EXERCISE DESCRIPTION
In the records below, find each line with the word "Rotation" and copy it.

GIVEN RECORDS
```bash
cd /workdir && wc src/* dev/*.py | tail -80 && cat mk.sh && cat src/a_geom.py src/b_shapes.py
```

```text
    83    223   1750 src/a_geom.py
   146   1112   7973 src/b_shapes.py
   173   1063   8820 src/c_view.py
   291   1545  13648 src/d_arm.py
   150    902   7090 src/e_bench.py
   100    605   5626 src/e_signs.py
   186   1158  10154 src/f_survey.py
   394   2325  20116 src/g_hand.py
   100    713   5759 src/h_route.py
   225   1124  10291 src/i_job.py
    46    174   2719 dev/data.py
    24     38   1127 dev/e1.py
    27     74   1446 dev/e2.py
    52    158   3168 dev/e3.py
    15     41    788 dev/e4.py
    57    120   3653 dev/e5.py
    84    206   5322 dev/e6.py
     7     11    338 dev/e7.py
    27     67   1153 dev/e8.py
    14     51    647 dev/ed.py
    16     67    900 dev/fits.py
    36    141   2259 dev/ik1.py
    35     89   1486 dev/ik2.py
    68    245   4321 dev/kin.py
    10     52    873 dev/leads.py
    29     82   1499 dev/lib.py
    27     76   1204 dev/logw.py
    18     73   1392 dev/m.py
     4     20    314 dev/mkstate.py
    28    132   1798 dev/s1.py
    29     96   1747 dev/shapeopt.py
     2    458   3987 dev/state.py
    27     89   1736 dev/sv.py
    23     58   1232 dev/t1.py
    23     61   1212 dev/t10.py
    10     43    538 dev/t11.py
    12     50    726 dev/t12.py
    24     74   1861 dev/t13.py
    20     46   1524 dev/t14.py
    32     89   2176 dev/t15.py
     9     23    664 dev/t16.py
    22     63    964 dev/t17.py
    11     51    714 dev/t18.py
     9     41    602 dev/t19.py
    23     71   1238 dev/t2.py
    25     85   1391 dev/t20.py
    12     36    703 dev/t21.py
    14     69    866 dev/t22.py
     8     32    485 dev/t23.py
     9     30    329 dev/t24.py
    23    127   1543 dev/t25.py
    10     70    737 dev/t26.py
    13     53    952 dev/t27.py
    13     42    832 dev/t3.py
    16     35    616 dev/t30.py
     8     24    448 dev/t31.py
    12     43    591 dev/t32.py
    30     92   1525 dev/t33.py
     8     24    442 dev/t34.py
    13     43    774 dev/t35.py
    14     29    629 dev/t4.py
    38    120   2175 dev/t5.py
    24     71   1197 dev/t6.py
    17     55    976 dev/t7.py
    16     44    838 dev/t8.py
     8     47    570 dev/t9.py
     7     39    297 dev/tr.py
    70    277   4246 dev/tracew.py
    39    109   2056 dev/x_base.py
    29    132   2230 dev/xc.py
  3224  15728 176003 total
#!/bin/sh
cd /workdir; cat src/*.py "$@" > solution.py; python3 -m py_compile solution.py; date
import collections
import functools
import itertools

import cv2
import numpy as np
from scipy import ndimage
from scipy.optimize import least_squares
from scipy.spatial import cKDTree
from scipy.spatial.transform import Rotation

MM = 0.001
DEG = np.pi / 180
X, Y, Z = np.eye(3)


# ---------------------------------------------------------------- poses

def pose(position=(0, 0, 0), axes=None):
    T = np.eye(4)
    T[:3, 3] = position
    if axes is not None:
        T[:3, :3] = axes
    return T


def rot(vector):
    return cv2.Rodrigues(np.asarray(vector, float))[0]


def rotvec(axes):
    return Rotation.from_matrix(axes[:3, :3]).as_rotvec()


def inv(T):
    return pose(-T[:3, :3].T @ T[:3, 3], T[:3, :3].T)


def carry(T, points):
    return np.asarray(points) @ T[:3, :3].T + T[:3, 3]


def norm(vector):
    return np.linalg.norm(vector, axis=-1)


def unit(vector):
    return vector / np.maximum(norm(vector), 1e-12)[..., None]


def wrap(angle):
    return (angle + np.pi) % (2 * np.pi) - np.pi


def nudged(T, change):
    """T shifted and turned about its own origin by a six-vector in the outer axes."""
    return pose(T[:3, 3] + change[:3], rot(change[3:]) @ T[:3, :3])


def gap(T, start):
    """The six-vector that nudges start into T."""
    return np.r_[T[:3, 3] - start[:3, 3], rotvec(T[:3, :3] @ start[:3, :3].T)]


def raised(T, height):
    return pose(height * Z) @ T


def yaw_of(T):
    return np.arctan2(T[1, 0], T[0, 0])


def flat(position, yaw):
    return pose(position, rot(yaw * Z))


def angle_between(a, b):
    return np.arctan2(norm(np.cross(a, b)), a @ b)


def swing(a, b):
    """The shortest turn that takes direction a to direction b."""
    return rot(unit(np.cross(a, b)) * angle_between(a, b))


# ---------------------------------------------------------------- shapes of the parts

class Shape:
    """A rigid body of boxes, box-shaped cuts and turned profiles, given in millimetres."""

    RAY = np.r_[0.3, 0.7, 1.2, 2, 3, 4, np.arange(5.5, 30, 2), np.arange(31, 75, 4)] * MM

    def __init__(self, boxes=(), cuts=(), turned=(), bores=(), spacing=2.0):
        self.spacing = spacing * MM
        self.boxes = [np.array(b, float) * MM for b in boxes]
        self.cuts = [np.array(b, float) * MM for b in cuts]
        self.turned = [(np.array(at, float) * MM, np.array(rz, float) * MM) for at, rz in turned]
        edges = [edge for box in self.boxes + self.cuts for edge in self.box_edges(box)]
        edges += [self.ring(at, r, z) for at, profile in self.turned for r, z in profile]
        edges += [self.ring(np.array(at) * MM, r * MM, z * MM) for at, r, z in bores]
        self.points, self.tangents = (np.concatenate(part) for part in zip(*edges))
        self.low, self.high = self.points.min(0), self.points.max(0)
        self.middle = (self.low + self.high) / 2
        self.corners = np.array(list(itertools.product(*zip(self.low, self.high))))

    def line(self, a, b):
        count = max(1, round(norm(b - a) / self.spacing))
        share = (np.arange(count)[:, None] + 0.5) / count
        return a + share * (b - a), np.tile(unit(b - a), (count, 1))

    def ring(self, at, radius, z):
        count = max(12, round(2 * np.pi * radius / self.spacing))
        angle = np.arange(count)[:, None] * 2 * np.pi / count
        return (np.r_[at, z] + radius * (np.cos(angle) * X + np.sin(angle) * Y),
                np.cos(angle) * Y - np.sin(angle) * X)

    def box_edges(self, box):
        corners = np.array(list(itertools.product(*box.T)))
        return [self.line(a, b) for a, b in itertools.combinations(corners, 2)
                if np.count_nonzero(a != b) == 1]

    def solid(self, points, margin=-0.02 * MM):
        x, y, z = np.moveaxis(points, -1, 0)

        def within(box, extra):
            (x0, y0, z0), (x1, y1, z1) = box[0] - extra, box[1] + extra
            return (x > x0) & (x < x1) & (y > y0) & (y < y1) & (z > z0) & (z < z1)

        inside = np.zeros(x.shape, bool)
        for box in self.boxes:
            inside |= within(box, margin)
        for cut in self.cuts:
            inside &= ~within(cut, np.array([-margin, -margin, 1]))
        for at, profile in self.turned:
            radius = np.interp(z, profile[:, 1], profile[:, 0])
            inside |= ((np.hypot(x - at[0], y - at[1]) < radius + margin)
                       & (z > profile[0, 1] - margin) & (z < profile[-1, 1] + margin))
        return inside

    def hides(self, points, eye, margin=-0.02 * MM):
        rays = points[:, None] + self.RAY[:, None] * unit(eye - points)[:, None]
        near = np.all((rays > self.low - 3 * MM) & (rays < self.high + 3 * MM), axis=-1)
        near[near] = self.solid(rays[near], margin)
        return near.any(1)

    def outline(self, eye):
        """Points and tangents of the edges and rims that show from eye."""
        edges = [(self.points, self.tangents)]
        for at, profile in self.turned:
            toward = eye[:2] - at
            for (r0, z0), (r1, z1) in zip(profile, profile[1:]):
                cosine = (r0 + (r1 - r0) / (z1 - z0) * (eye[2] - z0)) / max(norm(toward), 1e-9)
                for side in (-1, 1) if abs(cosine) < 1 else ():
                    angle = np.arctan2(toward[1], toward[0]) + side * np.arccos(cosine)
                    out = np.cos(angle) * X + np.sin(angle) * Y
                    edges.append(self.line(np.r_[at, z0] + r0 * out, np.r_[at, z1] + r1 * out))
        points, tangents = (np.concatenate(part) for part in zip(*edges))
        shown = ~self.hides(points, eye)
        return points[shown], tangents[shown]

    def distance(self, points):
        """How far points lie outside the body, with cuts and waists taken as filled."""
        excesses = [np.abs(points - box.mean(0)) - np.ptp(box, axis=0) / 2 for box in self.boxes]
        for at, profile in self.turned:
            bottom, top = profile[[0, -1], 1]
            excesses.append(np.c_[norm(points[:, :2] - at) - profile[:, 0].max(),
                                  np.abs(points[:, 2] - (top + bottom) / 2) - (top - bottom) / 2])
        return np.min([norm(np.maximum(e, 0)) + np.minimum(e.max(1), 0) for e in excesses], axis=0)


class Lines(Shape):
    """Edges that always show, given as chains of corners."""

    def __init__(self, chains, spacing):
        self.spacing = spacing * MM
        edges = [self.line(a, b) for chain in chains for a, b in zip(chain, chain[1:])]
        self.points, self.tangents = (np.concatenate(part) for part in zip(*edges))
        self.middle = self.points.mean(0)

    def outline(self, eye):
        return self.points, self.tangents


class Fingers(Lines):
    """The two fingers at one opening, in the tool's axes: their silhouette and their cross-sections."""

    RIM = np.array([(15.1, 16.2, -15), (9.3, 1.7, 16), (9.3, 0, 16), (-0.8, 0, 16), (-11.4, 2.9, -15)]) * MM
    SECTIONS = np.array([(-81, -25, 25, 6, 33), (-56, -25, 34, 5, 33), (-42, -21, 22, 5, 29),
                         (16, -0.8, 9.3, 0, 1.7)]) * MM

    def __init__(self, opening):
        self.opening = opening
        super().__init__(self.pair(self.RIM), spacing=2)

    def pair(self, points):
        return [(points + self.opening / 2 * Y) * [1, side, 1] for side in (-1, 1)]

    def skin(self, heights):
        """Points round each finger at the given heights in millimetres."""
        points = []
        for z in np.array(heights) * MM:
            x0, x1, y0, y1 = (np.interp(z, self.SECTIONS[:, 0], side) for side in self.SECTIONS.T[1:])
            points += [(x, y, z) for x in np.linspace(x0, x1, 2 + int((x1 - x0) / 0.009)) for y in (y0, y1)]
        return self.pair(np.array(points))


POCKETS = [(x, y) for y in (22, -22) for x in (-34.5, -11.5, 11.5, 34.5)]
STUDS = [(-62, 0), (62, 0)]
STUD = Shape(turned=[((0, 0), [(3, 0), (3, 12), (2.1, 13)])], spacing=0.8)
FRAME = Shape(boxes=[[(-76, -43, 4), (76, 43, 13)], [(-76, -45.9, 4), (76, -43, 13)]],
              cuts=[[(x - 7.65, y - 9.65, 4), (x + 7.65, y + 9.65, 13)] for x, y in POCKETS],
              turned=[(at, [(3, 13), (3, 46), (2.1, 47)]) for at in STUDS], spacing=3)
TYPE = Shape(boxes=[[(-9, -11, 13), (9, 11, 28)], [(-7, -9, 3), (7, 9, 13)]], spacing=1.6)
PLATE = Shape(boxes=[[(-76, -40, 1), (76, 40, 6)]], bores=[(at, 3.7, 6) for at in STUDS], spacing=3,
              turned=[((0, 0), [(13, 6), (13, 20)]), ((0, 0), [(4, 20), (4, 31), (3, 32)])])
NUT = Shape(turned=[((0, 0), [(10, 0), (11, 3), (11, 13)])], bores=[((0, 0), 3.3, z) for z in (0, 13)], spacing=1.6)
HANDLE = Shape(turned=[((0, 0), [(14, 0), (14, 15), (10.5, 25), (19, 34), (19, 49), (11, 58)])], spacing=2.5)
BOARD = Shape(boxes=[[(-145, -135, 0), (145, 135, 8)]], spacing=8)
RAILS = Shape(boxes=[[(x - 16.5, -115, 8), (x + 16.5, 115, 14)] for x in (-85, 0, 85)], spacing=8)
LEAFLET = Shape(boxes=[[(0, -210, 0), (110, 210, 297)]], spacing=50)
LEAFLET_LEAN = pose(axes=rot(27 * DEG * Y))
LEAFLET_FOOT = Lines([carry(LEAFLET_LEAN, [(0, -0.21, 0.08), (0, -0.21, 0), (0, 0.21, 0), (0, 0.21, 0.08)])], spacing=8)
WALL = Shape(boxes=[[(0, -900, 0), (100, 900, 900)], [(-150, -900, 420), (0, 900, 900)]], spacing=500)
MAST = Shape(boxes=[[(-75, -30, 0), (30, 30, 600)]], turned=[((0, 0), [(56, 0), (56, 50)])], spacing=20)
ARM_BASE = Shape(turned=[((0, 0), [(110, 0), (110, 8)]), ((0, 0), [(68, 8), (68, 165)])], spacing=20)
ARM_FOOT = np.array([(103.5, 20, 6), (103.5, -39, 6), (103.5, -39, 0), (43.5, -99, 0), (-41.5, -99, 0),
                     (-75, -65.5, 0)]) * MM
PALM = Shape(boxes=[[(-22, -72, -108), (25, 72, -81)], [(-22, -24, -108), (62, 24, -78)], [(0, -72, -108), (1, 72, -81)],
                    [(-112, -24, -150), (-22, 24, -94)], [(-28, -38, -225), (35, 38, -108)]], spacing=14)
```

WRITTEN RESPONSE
from scipy.spatial.transform import Rotation
    return Rotation.from_matrix(axes[:3, :3]).as_rotvec()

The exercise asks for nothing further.